Tibalah di peserta terakhir.ya itu bathok. Tepat di hadapan tangan abah yai, bathok berhasil menguak habis ilmu kitab tersebut dengan mudah . bahkan,saat para santri banyak yang tidak percaya, lalu meminta bathok untuk membaca kitab yang jauh lebih tinggi lagi. Ya itu kitab ‘masih ada langit di atas langit’ .dengan begitu mudah bathok menuntas habis. Sangat ajaib .

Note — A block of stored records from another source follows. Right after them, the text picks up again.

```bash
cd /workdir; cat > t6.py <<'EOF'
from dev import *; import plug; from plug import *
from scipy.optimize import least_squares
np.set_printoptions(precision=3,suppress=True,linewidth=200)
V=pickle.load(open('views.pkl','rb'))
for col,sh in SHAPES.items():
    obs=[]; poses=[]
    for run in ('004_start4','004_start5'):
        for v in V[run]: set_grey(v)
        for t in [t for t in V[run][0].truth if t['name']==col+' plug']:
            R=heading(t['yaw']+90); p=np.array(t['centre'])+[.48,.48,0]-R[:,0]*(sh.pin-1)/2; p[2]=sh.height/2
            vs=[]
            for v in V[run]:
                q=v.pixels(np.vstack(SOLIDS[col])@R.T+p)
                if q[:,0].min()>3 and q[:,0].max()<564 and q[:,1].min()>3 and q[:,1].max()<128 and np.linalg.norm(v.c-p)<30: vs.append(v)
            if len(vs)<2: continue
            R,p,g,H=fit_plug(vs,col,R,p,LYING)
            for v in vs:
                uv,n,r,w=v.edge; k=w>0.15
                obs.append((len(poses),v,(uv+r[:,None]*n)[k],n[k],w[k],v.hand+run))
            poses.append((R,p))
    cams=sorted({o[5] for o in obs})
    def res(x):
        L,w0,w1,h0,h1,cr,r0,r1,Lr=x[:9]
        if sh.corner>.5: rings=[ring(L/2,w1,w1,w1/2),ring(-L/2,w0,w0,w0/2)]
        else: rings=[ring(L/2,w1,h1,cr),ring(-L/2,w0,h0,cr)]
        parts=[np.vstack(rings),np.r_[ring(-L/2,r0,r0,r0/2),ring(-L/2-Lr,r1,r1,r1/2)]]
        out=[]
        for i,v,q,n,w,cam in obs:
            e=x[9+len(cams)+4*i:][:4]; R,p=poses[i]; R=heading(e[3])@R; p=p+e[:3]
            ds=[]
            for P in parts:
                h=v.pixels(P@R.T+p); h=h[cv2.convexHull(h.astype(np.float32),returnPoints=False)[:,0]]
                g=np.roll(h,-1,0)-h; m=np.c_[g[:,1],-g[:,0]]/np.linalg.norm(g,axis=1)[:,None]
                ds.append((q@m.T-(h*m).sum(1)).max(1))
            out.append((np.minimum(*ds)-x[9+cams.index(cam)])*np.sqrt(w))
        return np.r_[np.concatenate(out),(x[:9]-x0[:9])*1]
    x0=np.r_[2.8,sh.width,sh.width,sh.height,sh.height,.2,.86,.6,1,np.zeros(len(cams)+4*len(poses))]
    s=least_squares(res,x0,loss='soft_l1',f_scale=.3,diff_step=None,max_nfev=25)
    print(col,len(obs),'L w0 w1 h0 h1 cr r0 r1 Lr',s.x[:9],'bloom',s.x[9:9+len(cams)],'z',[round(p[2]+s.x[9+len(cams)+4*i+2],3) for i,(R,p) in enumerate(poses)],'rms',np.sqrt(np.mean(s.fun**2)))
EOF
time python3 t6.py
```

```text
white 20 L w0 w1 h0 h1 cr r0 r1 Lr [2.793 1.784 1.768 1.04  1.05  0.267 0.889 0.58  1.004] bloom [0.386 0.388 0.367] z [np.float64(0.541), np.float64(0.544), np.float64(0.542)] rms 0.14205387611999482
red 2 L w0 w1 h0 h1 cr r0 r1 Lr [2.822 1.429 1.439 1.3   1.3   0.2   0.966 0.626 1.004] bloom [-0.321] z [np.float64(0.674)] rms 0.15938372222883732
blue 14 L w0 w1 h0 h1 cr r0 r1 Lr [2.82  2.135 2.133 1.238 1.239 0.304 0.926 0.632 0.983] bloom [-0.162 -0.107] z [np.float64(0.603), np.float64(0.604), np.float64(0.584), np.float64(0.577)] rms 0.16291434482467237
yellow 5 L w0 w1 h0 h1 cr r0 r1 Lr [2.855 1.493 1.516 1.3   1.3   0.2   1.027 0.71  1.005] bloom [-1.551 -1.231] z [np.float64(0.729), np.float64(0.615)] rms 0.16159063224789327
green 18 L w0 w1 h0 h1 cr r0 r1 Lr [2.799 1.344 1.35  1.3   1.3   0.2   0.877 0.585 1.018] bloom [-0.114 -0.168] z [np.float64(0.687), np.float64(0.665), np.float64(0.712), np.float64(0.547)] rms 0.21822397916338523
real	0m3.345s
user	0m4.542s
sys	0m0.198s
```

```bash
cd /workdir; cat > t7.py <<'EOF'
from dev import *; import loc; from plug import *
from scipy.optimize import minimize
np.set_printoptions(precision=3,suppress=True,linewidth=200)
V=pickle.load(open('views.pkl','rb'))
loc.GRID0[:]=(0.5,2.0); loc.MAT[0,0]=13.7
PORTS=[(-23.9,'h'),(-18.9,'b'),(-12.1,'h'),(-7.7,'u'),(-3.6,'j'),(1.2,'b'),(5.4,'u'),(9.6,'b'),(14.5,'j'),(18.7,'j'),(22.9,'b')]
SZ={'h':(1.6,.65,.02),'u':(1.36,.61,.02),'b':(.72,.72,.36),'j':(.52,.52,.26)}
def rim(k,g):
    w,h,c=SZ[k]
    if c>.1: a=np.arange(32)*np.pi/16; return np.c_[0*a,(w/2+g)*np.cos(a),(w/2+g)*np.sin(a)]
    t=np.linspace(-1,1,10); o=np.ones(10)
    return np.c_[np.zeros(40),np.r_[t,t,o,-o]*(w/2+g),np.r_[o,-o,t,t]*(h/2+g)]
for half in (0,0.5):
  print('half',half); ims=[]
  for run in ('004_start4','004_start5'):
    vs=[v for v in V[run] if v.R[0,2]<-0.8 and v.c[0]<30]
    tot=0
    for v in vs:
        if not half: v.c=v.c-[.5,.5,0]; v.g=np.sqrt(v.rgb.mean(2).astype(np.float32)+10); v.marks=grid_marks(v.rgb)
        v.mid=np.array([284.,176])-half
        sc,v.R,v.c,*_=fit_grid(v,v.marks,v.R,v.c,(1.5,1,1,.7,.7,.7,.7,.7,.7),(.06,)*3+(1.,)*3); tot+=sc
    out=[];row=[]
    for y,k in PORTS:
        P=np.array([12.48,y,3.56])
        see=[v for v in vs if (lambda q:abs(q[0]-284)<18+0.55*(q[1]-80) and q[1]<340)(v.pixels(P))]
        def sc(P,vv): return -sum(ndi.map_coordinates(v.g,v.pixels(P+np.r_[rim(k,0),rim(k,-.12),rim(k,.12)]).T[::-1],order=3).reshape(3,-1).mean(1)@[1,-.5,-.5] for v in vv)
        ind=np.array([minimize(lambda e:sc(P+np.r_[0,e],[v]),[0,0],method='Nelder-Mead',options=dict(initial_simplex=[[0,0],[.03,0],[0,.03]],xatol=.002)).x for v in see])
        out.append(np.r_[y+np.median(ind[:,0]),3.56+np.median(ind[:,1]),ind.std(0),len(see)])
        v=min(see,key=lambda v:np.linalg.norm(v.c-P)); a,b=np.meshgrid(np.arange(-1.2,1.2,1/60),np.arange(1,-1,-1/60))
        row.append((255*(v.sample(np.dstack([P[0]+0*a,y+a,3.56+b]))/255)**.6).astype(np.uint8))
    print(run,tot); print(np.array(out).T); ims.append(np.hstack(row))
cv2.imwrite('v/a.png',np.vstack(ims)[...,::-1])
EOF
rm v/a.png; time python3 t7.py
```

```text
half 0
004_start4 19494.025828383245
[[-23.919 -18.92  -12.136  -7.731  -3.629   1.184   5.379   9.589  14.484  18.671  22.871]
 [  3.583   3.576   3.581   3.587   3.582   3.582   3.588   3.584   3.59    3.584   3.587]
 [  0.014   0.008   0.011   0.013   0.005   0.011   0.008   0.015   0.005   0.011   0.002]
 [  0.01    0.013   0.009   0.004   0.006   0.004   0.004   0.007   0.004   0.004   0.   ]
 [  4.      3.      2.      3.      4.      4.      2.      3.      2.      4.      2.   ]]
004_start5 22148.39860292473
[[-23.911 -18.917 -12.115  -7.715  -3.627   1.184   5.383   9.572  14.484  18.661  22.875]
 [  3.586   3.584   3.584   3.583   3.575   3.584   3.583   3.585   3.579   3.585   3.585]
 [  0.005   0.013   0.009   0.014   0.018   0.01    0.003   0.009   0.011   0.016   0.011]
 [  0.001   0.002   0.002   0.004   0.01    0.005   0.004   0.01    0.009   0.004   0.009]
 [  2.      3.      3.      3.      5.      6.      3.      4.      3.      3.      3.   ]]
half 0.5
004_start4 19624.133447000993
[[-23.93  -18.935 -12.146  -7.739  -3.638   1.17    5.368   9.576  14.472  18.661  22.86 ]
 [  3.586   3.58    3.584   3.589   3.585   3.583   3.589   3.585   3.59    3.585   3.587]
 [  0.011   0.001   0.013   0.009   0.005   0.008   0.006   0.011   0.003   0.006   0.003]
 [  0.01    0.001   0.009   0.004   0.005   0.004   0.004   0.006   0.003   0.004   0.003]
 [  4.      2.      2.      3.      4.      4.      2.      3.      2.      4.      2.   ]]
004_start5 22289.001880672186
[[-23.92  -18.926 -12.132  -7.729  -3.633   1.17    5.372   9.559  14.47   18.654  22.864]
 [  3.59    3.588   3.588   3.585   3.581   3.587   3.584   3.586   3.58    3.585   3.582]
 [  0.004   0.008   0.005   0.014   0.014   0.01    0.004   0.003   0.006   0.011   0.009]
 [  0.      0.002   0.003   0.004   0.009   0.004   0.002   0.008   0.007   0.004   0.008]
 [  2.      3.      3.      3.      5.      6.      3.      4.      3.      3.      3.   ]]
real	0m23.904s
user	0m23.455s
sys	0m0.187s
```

Tidak dapat di titah kembali. Bathok akhirnya di lamarkan dengan sang putri kyai. Namun dengan satu syarat , sang putri meminta mahar sebesar 10 hektar tanah,10 rumah,dan 10 kuda. Sepontan bathok tertawa dan menyanggupi.
“akan ku berikan pada mu 115 hektar tanah, 100 rumah dan 1000 kuda untuk mahar mu”.
Tanpa kedipan mata , sang putri pun menyetujui jumlah mahar. Sedangkan di sisi lain, sang abah yai yang telah kembali sehat seperti semula tampak tersenyum menyaksikan sang putri yang akan berbahagia.